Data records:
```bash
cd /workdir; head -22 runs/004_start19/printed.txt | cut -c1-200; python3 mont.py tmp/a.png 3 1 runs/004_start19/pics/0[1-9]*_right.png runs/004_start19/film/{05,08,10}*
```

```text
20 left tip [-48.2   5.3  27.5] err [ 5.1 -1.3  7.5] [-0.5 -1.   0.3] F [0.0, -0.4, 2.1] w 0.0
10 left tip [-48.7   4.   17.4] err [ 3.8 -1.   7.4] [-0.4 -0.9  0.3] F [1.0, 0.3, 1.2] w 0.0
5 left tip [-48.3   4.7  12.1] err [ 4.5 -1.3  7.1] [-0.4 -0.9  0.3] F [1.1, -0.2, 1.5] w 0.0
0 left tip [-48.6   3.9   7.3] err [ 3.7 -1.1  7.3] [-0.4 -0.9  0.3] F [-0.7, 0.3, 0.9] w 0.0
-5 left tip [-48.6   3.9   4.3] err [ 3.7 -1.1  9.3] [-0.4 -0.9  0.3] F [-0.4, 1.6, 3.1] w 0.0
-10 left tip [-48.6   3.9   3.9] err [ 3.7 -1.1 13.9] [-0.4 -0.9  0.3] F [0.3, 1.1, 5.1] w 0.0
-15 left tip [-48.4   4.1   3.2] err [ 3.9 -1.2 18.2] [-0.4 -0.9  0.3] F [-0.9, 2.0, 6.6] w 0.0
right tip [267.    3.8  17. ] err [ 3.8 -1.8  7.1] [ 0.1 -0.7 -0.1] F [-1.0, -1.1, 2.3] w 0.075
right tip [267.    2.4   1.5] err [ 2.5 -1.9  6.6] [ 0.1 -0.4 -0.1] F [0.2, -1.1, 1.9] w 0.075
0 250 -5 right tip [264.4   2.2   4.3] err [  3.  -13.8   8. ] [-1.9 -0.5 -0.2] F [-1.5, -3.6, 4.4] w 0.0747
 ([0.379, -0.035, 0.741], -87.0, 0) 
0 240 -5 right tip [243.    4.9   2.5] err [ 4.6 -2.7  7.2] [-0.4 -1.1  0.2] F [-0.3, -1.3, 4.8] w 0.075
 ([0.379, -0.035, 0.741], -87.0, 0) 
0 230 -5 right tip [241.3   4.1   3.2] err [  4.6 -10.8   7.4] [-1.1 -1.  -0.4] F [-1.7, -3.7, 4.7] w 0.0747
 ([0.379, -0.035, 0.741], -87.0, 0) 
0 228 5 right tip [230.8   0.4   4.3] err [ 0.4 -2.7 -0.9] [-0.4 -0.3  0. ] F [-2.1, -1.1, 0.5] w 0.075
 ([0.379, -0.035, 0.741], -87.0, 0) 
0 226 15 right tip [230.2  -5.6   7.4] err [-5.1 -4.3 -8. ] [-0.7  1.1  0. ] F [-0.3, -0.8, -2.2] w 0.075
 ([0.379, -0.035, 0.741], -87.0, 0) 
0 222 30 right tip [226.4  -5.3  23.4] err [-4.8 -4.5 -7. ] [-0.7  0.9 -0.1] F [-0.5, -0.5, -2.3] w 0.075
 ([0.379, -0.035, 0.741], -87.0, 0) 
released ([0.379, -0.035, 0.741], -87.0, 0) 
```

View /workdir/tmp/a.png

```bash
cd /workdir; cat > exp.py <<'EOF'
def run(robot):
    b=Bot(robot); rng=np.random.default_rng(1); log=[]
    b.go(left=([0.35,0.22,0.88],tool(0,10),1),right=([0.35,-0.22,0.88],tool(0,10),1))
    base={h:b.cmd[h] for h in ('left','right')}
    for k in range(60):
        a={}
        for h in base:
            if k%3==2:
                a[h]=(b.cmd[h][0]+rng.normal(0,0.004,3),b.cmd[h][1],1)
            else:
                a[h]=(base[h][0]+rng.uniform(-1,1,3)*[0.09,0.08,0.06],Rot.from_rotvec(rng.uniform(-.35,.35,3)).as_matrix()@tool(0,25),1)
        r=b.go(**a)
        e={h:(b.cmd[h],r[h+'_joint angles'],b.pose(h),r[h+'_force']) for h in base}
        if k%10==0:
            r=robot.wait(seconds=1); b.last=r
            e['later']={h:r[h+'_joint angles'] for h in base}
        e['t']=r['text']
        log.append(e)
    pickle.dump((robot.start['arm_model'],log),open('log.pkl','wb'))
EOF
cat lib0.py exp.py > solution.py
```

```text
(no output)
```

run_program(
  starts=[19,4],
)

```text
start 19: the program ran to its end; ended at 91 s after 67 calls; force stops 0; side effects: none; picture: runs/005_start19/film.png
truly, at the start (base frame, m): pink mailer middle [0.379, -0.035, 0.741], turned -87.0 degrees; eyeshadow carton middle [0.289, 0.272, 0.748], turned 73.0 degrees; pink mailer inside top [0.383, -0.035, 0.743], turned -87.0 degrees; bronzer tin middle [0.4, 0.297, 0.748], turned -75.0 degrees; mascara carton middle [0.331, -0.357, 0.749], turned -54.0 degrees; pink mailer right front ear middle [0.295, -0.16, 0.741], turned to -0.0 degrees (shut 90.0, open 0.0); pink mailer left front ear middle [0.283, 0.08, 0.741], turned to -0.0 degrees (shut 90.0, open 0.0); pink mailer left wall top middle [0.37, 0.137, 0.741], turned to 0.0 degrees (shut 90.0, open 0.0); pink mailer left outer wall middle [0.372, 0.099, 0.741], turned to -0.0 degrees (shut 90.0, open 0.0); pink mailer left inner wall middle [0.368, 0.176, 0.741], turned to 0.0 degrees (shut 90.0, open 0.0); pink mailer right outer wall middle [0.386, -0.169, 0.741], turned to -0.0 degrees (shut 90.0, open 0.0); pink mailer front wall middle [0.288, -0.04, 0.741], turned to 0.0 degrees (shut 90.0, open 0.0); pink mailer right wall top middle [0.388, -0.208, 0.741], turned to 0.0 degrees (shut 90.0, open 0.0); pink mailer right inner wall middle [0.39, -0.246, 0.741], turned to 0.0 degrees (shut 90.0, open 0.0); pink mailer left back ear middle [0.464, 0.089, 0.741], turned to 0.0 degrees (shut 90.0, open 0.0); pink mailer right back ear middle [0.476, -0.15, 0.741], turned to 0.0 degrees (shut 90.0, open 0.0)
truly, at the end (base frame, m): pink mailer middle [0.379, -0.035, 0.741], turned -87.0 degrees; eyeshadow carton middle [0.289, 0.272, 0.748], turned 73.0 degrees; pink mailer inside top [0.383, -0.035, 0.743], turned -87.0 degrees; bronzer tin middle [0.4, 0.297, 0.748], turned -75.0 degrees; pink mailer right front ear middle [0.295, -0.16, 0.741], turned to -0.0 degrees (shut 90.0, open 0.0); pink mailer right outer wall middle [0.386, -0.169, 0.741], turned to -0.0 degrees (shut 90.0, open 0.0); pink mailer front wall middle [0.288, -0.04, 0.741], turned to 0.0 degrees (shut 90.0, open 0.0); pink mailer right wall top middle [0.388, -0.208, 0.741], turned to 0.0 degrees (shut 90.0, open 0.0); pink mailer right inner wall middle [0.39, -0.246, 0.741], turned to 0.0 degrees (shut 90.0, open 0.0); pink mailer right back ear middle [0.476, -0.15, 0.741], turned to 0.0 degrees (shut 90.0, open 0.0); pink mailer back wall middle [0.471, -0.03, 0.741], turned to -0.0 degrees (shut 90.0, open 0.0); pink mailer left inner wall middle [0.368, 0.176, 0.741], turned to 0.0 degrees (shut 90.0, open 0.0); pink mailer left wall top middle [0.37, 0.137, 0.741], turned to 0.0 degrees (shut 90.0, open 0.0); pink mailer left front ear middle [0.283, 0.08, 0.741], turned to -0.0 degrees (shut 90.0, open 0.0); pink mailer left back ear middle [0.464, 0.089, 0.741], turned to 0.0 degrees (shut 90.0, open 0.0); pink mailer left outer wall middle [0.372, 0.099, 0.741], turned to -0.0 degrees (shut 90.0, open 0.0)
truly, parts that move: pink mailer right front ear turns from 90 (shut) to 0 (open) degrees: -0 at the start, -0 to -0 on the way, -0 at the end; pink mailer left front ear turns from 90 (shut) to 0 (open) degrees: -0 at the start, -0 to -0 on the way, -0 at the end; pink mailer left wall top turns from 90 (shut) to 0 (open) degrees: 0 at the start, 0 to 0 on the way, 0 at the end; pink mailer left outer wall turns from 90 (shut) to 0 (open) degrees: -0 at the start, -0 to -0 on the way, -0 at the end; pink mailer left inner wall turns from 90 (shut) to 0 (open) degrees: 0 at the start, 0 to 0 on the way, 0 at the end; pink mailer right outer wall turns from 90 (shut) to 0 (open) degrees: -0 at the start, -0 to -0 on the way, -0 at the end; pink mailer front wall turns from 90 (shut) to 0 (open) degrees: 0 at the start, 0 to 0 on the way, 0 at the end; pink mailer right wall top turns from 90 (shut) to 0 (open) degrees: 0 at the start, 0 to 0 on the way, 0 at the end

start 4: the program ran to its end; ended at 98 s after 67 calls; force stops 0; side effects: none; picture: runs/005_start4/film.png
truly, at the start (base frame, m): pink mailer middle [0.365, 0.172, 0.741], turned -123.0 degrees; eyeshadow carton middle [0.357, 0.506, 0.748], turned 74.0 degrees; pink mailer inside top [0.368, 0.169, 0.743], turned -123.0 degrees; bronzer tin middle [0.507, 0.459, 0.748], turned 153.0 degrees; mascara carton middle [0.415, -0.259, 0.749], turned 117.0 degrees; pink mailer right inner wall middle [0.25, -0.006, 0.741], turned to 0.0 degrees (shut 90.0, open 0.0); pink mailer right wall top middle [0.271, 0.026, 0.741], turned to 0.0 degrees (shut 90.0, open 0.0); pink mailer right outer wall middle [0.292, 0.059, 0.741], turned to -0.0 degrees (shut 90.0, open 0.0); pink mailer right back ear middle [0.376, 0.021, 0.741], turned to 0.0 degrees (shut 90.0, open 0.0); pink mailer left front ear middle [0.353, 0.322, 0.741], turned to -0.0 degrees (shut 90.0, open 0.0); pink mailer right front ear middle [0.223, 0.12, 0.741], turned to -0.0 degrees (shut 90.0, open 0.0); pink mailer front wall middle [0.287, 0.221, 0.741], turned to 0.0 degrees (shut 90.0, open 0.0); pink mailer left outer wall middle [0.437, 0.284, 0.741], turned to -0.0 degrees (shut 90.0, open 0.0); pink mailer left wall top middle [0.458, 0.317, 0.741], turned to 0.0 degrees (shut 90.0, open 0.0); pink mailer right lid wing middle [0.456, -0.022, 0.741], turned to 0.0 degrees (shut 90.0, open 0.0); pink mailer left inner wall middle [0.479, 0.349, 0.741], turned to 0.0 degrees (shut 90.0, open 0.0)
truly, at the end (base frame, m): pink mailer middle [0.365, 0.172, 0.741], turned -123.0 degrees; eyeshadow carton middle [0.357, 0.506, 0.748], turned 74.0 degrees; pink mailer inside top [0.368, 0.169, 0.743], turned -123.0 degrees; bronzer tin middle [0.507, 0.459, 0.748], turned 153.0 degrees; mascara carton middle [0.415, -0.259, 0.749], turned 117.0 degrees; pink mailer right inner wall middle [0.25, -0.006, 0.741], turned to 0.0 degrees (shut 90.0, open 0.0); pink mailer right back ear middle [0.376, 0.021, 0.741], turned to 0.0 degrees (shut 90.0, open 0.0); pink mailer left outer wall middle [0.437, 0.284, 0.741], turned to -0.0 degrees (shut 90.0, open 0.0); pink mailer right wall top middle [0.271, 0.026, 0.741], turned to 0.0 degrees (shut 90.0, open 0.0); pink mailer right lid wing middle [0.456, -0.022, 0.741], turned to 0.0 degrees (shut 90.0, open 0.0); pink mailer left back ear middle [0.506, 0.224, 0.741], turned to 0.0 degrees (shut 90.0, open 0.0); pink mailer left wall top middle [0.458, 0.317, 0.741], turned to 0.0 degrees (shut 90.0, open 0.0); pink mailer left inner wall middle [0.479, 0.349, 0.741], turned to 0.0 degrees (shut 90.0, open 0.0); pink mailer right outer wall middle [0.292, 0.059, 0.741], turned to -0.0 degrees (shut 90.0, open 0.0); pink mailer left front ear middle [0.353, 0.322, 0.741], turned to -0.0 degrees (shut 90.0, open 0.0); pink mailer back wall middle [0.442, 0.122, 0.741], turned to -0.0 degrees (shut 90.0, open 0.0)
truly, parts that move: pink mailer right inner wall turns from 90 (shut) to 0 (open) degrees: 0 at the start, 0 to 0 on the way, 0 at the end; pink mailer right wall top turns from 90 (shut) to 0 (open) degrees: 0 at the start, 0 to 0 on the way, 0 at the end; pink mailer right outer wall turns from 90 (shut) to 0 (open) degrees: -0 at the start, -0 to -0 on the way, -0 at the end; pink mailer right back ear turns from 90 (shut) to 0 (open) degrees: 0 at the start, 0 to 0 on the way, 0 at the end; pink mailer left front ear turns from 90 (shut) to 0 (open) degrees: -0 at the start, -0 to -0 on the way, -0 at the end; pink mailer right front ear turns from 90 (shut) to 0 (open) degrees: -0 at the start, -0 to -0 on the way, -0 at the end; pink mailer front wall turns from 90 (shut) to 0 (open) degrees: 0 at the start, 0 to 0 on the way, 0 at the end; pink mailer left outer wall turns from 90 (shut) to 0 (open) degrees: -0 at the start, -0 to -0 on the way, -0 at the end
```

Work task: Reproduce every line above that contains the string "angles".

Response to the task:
        e={h:(b.cmd[h],r[h+'_joint angles'],b.pose(h),r[h+'_force']) for h in base}
            e['later']={h:r[h+'_joint angles'] for h in base}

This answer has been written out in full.